Malika, l’hôtesse de l’air, effectuait son service. Elle avait une cabine munie de caméras constamment  braquées sur elle. Ce système lui permettait de diffuser ses instructions sans se déplacer. Les passagers pouvaient la voir sur les nombreux écrans qui garnissaient intérieurement le fuselage. En cas de nécessité, elle quittait sa cabine. Les 500 sièges de l’avion possédaient un minuscule tableau muni de boutons que les voyageurs manipulaient sous la direction de l’hôtesse. Ainsi, le dossier de l’un servait de tableau de bord à celui qui se trouvait immédiatement derrière.

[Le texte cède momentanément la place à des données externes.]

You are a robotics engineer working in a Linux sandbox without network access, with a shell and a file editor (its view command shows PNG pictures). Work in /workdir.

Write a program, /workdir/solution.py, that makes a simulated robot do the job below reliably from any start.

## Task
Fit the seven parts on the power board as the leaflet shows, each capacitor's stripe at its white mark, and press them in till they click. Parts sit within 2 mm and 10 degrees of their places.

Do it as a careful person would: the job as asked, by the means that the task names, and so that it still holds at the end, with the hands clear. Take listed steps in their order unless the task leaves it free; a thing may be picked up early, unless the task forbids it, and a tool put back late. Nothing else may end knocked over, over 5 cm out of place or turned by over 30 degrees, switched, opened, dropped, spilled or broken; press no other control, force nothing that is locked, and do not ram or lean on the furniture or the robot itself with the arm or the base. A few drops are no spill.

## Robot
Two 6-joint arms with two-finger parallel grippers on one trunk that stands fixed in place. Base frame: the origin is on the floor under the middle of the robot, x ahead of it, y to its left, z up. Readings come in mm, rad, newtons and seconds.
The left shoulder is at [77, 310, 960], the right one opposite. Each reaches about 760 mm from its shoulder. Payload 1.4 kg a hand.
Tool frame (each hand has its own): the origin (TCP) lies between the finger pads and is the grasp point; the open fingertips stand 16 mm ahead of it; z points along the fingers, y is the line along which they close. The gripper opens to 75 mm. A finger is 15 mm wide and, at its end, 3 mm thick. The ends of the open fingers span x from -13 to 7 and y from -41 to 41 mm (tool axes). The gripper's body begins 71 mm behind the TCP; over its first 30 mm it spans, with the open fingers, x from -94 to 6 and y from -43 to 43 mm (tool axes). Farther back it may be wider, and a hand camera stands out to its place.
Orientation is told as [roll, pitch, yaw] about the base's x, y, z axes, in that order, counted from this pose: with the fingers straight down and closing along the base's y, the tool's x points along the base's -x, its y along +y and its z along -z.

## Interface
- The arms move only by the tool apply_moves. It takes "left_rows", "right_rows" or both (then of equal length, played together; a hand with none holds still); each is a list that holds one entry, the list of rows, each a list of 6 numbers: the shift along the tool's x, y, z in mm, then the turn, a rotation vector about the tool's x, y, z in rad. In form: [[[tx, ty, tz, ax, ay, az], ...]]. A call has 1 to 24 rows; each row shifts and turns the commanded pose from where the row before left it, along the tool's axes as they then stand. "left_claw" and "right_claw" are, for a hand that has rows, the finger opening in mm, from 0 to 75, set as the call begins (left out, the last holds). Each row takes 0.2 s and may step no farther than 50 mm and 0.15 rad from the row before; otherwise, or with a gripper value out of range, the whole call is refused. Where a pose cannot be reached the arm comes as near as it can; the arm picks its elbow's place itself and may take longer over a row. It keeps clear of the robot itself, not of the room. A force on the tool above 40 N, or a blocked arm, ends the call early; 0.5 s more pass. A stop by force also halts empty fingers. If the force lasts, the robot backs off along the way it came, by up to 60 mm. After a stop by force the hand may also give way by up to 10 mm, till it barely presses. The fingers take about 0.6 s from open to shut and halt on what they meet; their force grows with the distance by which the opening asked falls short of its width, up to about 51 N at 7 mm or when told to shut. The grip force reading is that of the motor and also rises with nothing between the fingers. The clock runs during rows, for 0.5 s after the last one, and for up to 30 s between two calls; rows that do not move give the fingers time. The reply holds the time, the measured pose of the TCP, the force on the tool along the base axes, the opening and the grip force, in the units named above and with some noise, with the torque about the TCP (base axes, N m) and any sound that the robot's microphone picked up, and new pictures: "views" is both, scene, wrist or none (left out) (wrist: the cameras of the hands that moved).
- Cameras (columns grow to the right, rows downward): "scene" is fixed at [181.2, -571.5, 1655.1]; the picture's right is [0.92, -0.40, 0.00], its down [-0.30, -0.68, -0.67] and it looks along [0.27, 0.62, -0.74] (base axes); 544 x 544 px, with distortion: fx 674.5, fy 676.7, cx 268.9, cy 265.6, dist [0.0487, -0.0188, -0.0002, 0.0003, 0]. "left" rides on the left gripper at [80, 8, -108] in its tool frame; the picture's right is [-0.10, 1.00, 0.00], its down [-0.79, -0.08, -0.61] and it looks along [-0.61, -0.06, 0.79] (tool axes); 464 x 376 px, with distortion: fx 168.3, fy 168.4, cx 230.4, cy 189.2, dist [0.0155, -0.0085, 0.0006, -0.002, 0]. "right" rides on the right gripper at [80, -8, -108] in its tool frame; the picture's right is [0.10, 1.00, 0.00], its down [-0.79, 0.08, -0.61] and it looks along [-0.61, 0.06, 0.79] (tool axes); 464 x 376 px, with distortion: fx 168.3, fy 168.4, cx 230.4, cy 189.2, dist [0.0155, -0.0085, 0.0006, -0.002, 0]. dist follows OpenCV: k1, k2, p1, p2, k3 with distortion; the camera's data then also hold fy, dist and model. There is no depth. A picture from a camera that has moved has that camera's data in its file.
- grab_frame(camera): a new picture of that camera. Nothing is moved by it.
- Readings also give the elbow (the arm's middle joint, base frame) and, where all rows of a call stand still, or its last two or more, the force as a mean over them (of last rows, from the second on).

    Une mélodie reposante baignait le compartiment des passagers. Cette musique avait été composée par un musicien-psychiatre, spécialiste des maladies nerveuses.
    Tout allait pour le mieux. Quelques voyageurs somnolaient, d’autres écrivaient, certains se servaient des friandises ou des boissons aux distributeurs automatiques.
Isolé dans se cabine, Yassine, le commandant, surveillait attentivement ses appareils. Il exécutait facilement toutes les manœuvres car il connaissait sa machine à  fond. En fait, il faisait corps avec elle, souffrant lorsqu’elle souffrait, riant quand elle était en forme. Ce qui était le cas, en général, heureusement.
    Pour Yassine, « Aïda 15 » n’était pas un objet mais une compagne sensible à laquelle il consacrait le plus gros de son temps. Une grande affectation liait l’homme et la machine. « C’est pour cela que tu refuses de te  marier ? » lui avait jeté son cousin. A ce souvenir, Yassine éclata de rire.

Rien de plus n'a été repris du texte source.